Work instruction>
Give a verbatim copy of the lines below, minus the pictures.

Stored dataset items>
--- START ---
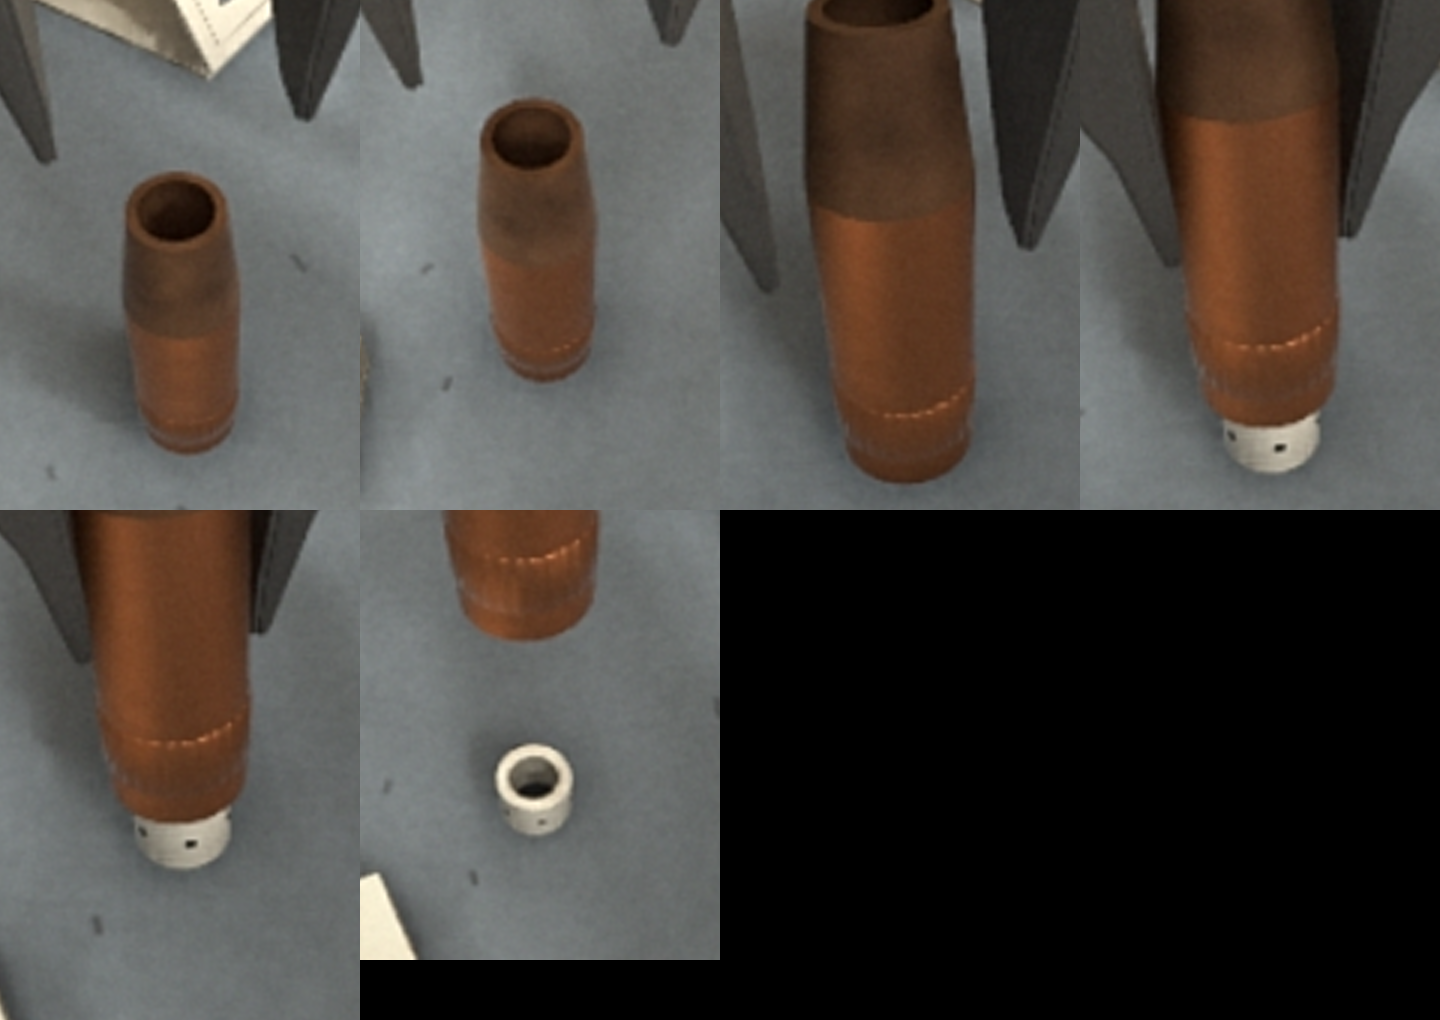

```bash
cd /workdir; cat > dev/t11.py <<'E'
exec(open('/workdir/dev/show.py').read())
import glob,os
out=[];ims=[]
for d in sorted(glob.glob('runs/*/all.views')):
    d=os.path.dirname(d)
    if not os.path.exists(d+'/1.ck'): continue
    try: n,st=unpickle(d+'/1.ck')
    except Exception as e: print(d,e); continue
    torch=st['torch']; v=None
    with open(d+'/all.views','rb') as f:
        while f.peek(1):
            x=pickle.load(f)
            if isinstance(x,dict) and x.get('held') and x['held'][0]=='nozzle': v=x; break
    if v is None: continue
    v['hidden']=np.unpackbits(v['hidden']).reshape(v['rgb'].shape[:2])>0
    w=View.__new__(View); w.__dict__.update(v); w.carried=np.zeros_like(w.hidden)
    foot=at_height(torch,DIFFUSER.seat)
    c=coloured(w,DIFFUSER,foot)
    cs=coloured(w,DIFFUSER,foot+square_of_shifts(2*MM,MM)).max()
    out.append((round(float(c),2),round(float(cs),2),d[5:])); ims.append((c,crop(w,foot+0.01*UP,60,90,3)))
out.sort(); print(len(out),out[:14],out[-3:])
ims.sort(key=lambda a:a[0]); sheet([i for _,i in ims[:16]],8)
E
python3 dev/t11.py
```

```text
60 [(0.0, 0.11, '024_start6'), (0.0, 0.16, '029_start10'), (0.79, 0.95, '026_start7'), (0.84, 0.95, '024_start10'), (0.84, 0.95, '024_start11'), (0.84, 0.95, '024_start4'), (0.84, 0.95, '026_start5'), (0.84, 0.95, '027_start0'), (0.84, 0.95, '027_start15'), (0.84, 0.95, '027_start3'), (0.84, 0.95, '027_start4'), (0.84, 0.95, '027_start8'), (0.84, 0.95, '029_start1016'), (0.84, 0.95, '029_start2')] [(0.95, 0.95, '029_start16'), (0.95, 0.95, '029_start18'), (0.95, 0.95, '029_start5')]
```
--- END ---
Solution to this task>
```bash
cd /workdir; cat > dev/t11.py <<'E'
exec(open('/workdir/dev/show.py').read())
import glob,os
out=[];ims=[]
for d in sorted(glob.glob('runs/*/all.views')):
    d=os.path.dirname(d)
    if not os.path.exists(d+'/1.ck'): continue
    try: n,st=unpickle(d+'/1.ck')
    except Exception as e: print(d,e); continue
    torch=st['torch']; v=None
    with open(d+'/all.views','rb') as f:
        while f.peek(1):
            x=pickle.load(f)
            if isinstance(x,dict) and x.get('held') and x['held'][0]=='nozzle': v=x; break
    if v is None: continue
    v['hidden']=np.unpackbits(v['hidden']).reshape(v['rgb'].shape[:2])>0
    w=View.__new__(View); w.__dict__.update(v); w.carried=np.zeros_like(w.hidden)
    foot=at_height(torch,DIFFUSER.seat)
    c=coloured(w,DIFFUSER,foot)
    cs=coloured(w,DIFFUSER,foot+square_of_shifts(2*MM,MM)).max()
    out.append((round(float(c),2),round(float(cs),2),d[5:])); ims.append((c,crop(w,foot+0.01*UP,60,90,3)))
out.sort(); print(len(out),out[:14],out[-3:])
ims.sort(key=lambda a:a[0]); sheet([i for _,i in ims[:16]],8)
E
python3 dev/t11.py
```

```text
60 [(0.0, 0.11, '024_start6'), (0.0, 0.16, '029_start10'), (0.79, 0.95, '026_start7'), (0.84, 0.95, '024_start10'), (0.84, 0.95, '024_start11'), (0.84, 0.95, '024_start4'), (0.84, 0.95, '026_start5'), (0.84, 0.95, '027_start0'), (0.84, 0.95, '027_start15'), (0.84, 0.95, '027_start3'), (0.84, 0.95, '027_start4'), (0.84, 0.95, '027_start8'), (0.84, 0.95, '029_start1016'), (0.84, 0.95, '029_start2')] [(0.95, 0.95, '029_start16'), (0.95, 0.95, '029_start18'), (0.95, 0.95, '029_start5')]
```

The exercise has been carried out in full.